Beautiful, low maintenance, and versatile, cedar hedges are favourites throughout the Lower Mainland. But as resilient as these popular evergreens are, they can die prematurely. Is it something you did or didn’t do? Could it be the environment? To keep your cedar hedges healthy and vibrant for generations to come, here are some fatal foliage factors to watch out for.
Just like stress can affect you, it can also affect the health of your hedges. Environmental stressors like wind, flooding, or drought can seriously damage trees, lowering their resistance to disease and infestations from insects like budworms, spider mites, and other pests. Air and ground pollution, as well as extreme sun exposure and cold spells, may also compromise the health of your hedges.
When it comes to healthy cedars, proper planting practices are a must. Avoid planting your hedges too deeply into the ground—roots buried too deeply receive less oxygen and warmth. A good rule of thumb is to plant your tree so its root flare (where the trunk starts to bulge out at the bottom) is level with the soil surface. Also, try not to plant your cedar too closely to other trees, bushes, or other vegetation. You don’t want your foliage competing for nutrients, water, and sunlight.
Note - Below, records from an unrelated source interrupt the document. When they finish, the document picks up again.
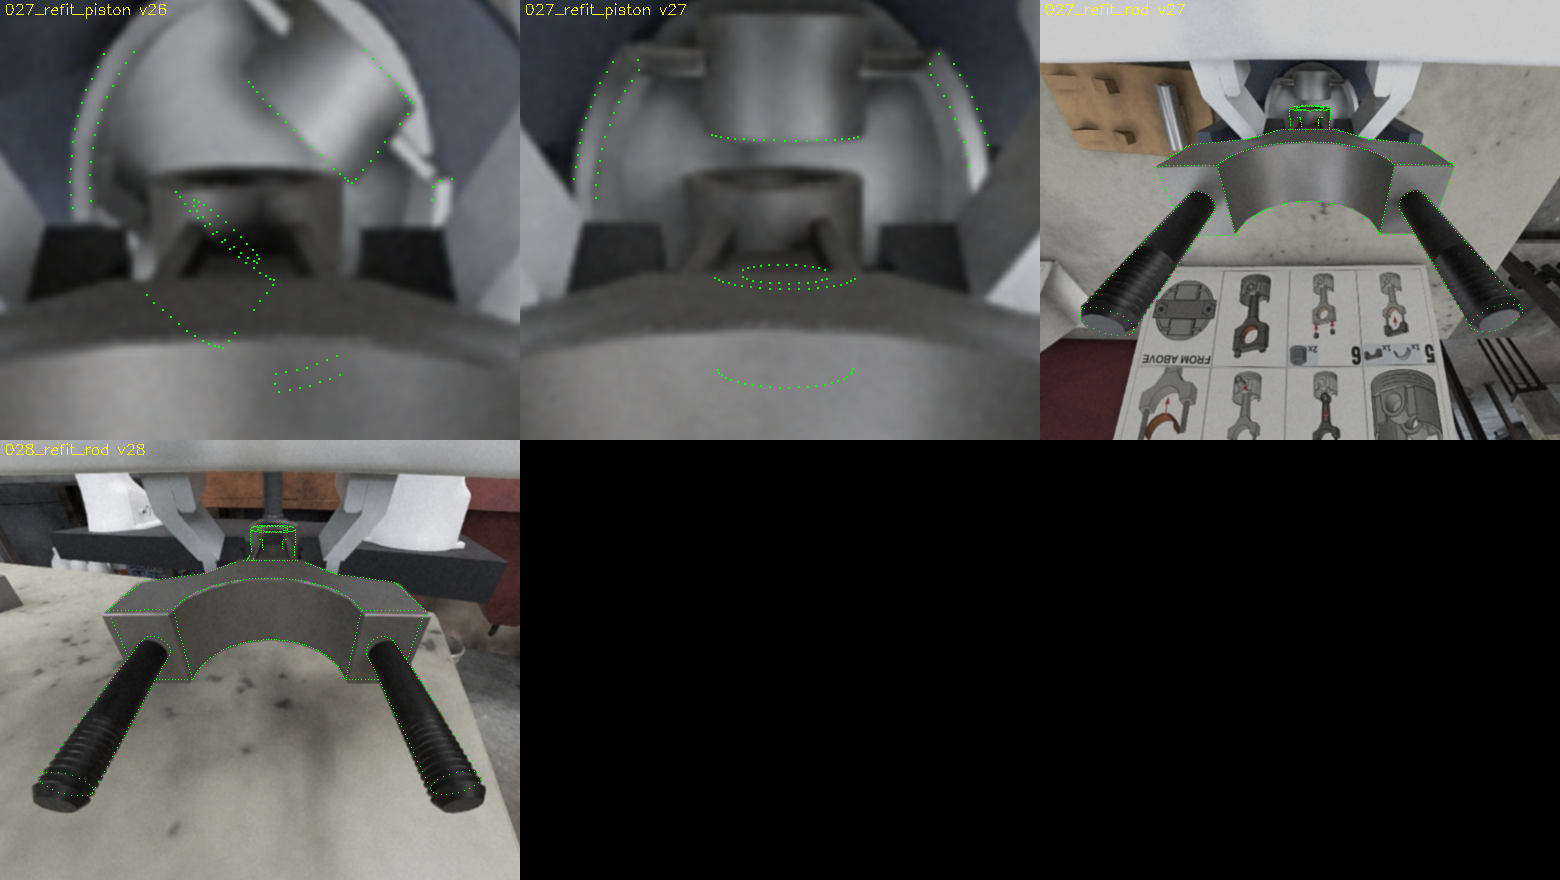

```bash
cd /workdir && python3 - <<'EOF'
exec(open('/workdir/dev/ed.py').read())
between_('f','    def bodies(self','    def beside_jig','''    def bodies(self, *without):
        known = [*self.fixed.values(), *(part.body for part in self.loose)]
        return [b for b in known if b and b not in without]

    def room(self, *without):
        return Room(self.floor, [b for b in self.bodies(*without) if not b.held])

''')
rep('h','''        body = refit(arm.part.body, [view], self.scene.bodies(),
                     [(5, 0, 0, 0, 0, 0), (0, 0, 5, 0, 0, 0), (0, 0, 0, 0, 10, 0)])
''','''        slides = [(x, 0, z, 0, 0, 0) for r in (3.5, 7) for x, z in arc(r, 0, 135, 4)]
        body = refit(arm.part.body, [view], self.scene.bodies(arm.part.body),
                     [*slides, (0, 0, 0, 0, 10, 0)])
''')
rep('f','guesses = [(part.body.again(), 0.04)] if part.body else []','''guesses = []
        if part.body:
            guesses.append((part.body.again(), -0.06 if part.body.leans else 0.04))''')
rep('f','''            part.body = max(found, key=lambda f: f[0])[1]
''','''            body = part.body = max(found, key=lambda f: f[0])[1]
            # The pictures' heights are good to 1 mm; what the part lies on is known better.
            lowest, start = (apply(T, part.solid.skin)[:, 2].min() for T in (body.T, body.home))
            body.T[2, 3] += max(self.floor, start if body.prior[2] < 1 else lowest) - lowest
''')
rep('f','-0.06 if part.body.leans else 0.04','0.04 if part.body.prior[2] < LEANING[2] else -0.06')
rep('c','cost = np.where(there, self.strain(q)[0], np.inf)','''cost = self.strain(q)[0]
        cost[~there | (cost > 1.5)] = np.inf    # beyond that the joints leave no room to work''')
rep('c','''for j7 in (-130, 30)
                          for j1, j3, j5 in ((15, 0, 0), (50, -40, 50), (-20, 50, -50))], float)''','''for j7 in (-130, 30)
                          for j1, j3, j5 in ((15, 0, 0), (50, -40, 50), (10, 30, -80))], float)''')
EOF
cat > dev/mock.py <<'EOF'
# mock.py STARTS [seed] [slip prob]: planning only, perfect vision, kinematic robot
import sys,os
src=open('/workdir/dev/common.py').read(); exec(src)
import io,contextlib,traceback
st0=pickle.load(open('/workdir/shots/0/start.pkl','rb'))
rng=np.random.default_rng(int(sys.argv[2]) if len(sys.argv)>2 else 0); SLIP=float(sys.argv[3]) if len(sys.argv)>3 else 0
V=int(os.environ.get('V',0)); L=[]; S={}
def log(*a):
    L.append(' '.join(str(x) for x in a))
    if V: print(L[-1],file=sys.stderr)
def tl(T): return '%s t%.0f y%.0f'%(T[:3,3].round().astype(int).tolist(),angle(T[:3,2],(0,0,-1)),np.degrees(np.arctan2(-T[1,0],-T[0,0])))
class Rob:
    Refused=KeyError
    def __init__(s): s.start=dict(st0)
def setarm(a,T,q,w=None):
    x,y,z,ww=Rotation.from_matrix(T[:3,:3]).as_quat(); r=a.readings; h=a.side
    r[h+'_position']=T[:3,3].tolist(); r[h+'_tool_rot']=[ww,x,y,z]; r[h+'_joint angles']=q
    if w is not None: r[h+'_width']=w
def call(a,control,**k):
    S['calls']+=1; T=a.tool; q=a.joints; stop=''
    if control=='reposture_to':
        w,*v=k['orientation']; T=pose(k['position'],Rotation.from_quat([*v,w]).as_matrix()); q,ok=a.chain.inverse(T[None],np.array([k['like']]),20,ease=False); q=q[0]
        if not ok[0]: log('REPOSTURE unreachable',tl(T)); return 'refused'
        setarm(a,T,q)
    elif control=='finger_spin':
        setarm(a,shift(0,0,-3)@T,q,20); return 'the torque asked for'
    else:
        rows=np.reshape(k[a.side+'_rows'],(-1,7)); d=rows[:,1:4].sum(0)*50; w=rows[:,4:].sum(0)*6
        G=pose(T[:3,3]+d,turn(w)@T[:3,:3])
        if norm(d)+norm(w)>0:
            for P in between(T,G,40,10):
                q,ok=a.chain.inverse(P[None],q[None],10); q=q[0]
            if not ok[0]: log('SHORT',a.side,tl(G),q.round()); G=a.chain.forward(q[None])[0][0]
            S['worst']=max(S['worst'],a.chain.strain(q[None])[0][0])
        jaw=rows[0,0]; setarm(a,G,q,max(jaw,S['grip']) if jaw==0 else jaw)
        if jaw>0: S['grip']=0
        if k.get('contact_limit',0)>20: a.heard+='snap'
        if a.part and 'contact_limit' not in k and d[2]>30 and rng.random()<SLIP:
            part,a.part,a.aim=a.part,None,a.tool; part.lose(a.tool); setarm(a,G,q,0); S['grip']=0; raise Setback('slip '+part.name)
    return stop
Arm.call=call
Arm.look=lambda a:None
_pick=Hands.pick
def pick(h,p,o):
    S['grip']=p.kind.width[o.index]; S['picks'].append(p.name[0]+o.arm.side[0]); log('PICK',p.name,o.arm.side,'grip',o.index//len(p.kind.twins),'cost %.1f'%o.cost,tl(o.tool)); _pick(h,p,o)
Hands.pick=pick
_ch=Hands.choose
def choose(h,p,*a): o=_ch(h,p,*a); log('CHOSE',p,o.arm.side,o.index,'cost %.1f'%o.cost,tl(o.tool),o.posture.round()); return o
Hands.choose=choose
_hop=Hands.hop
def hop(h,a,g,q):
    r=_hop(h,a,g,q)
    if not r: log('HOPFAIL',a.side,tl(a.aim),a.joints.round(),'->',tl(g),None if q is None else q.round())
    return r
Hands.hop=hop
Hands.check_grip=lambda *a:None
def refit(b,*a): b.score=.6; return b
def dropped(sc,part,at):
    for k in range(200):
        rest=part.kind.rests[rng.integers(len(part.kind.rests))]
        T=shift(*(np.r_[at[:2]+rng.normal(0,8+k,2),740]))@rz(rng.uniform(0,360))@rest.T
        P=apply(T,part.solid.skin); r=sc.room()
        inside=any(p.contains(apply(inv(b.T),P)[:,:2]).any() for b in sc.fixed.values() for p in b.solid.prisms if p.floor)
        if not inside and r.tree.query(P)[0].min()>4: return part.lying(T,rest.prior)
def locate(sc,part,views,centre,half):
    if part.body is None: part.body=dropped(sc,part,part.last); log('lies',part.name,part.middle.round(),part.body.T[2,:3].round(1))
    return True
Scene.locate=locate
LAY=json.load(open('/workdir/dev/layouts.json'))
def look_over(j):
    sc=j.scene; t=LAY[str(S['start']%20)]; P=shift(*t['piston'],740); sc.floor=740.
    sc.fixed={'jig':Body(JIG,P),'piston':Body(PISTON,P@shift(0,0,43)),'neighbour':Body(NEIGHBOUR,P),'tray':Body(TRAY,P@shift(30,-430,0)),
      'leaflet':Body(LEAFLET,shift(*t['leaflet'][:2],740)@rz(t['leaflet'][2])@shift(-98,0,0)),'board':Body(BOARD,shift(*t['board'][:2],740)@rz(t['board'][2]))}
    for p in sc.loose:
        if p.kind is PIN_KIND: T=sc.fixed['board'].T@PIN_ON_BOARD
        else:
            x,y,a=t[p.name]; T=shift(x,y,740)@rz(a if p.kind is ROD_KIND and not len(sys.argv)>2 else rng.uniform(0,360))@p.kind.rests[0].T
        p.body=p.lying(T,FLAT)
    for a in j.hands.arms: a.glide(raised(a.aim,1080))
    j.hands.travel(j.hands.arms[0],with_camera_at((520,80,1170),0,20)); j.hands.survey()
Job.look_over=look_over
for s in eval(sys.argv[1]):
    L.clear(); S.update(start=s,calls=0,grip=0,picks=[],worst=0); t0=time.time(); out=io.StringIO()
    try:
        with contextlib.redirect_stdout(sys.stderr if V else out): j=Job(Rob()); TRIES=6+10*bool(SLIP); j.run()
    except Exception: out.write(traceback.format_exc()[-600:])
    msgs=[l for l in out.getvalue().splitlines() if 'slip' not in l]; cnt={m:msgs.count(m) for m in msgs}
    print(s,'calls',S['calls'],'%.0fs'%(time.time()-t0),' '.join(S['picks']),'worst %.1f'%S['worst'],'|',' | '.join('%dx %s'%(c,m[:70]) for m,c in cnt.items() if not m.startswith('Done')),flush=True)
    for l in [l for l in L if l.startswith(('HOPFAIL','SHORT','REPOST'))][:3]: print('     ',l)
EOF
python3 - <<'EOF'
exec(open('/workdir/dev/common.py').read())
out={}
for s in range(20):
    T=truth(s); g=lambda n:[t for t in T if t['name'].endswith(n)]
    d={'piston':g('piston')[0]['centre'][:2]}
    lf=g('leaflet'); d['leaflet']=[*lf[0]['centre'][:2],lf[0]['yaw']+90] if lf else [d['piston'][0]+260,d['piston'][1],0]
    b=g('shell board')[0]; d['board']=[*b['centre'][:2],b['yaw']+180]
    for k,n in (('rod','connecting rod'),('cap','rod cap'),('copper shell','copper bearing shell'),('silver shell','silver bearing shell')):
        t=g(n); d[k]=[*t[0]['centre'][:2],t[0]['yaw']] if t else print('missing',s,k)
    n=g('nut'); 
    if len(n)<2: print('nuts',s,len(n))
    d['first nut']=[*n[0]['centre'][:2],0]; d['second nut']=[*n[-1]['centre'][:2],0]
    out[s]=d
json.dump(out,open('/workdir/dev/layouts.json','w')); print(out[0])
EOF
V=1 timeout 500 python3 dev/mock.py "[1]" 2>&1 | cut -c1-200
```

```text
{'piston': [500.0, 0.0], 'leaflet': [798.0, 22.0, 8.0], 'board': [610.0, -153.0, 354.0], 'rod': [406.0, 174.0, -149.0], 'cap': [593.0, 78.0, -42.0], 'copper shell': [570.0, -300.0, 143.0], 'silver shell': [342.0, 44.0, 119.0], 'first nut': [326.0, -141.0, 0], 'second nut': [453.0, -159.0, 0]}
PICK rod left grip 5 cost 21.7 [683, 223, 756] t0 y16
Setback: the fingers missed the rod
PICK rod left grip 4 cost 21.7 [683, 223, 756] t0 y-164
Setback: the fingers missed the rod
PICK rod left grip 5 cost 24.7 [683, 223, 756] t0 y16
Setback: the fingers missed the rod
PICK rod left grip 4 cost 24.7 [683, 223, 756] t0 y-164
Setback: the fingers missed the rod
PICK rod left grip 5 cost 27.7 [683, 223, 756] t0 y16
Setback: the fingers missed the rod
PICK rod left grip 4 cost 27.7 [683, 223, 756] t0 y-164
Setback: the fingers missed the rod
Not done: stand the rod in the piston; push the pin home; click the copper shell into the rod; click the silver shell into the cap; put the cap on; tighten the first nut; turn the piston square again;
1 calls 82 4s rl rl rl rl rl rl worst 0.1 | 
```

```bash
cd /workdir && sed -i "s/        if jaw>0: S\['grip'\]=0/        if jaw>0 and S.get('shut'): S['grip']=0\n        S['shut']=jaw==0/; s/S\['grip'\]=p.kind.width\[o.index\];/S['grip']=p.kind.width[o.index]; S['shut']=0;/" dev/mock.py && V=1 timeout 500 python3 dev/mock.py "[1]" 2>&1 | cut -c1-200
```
Too much of a good thing—like over fertilizing—can have disastrous results. Excess fertilizer allows salt deposits to accumulate in your soil, burning the roots of the tree and turning the needles brown. Too much fertilizer isn’t the only chemical that can wreak havoc on your hedges. Many herbicides sprayed on or around your cedars can also kill the foliage.
Cedars are notoriously robust and resilient, but they certainly didn’t start off that way. Delicate young plants are susceptible to damage that requires special care, especially during transportation. Damaging the bark could expose the vascular system of the cedar, causing it to lose its ability to transport water and nutrients throughout the tree.
Another potentially fatal problem for cedars is root rot. Overwatering or excessively damp soil can cause fungus to take hold in the roots. As the mold continues to accumulate, it will spread to the branches, turning them brown, where it will eventually kill the tree. Unfortunately, there is no known cure, but you can help control the disease using a fungicide. You can also prevent further spreading to other hedges by removing the affected cedar.
Cedar hedges can die before their time—but that doesn’t mean you are powerless to stop it. With the proper care and knowledge, your cedars will live a long healthy life.